4.2. A CASA DO SAMBA

De acordo com a perspectiva adotada pelo presente trabalho, as re-significações e os novos papéis assumidos pelo samba da cidade são concebidos enquanto transformações e não deturpações. Considera-se, desse modo, o samba enquanto qualquer outra dimensão da cultura, estando passível de transformações, suscetível mesmo aos efeitos das desigualdades do acesso aos bens simbólicos e econômicos95. É em relação a esta premissa que pode-se pensar o samba inserido em alguns processos mais amplos, os quais ocorrem contemporaneamente em diversos âmbitos da cultura.

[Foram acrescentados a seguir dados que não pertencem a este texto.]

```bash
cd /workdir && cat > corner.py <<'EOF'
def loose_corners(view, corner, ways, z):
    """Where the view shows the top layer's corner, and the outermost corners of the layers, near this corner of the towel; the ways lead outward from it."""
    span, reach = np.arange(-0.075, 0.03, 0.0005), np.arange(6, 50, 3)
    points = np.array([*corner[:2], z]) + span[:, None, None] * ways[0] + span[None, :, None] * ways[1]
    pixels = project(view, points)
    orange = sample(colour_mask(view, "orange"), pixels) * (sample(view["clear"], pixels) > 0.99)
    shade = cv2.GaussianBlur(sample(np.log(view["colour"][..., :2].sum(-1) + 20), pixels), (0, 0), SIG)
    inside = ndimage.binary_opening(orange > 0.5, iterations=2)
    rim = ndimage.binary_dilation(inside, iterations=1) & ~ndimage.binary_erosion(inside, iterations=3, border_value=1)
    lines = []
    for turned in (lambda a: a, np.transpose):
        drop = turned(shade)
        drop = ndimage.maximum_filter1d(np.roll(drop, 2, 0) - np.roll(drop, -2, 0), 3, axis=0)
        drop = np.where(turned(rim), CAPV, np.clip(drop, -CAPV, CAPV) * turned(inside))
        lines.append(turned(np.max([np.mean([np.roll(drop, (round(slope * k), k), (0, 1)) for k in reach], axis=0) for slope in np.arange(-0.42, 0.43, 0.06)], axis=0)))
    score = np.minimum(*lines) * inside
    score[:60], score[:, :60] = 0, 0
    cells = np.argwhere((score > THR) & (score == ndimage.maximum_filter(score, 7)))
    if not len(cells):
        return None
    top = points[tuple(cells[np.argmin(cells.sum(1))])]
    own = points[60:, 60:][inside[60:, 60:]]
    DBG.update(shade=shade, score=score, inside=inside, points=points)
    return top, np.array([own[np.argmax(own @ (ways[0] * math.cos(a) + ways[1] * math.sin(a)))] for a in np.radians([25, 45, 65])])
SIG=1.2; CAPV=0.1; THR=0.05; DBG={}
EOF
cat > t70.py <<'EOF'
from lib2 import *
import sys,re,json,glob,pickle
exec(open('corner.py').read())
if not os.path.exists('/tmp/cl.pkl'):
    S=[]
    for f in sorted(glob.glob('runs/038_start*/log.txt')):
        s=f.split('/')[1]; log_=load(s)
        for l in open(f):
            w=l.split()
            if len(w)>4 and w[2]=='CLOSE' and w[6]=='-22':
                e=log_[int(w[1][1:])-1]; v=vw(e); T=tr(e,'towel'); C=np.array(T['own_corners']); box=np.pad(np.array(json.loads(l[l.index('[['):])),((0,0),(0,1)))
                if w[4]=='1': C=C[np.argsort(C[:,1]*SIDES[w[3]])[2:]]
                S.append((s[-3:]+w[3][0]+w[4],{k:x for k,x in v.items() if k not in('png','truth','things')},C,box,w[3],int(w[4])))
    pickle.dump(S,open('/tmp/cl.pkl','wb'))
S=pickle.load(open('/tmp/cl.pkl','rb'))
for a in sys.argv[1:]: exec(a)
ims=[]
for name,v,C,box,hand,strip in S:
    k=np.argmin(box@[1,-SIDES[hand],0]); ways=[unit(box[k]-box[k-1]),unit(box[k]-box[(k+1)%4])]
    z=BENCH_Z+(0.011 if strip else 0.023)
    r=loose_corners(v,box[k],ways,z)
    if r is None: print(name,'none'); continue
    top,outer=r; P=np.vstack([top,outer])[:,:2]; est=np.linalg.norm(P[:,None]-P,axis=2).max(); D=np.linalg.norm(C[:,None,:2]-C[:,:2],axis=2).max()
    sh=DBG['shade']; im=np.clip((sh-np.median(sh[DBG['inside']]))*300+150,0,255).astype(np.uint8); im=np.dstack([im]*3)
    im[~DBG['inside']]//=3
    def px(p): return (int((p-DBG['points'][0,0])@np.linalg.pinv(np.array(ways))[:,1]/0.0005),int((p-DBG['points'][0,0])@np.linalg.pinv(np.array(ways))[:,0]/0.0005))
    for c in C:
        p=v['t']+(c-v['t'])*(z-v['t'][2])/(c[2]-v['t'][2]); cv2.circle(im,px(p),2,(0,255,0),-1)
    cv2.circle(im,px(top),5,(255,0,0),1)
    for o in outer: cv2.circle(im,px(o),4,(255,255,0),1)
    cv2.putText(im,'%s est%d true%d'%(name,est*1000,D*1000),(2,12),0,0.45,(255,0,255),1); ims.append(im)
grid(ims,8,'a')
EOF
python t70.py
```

No tocante ao samba em Pirapora é notável o aumento do interesse da prefeitura em relação à manifestação cultural pelo menos desde o início da década de 1990, sendo que este se acentuou de forma sensível nos últimos oito anos96, fato que pode ser notado pela própria formação do grupo de “Samba de Roda”. Considerando a mudança de enfoque em relação ao samba de bumbo em Pirapora, desde então, com a preocupação da prefeitura em “revitalizar” o samba local, em “resgatá-lo”, houve um aumento das ações desta instituição em relação ao fomento e continuidade da expressão cultural local. A instituição, a partir de então, passou a elaborar e gerir projetos que privilegiam o samba local, e sua representação na cidade, o grupo “Samba de Roda”. Tais projetos foram implementados, materializados, sobretudo, a partir do ano de 2003 na cidade, conforme foi citado anteriormente. Policarpo J. da Cruz (2007), coordenador de cultura e turismo, em entrevista, apresenta estas ações e as intenções da prefeitura nestes incentivos:

O apoio da prefeitura, a gente pode dizer até que foi o Prefeito Miguel Bueno que deu um incentivo maior, né? Chamou a Maria Esther, deu um apoio pra ela, inclusive um apoio financeiro pra manter o samba naquela época. Fez uma certa divulgação (...) Faz mais ou menos uns dez anos que teve esse apoio que foi feito do Miguel, vamos dizer que foi mais ou menos em 1997, acho que por aí, que o Miguel deu esse apoio. Mas logo depois que o Miguel saiu, aí o prefeito Raul de fato pegou e achou por bem de dar um embalo mesmo no samba, e ofereceu um apoio irrestrito mesmo, inclusive colocando na mídia, dando maior ênfase assim na divulgação... e chegamos ao ponto que, nós tínhamos, lá onde é agora a casa do samba, tínhamos lá um prédio que era da igreja, este prédio foi construído em 1913 para uma entidade chamada São Vicente de Paula, os vicentinos, que cuidavam de pessoas carentes (...) Então por isso que o prefeito achou melhor voltar às origens

95 Ver AYALA; AYALA (1995); ARANTES (1986).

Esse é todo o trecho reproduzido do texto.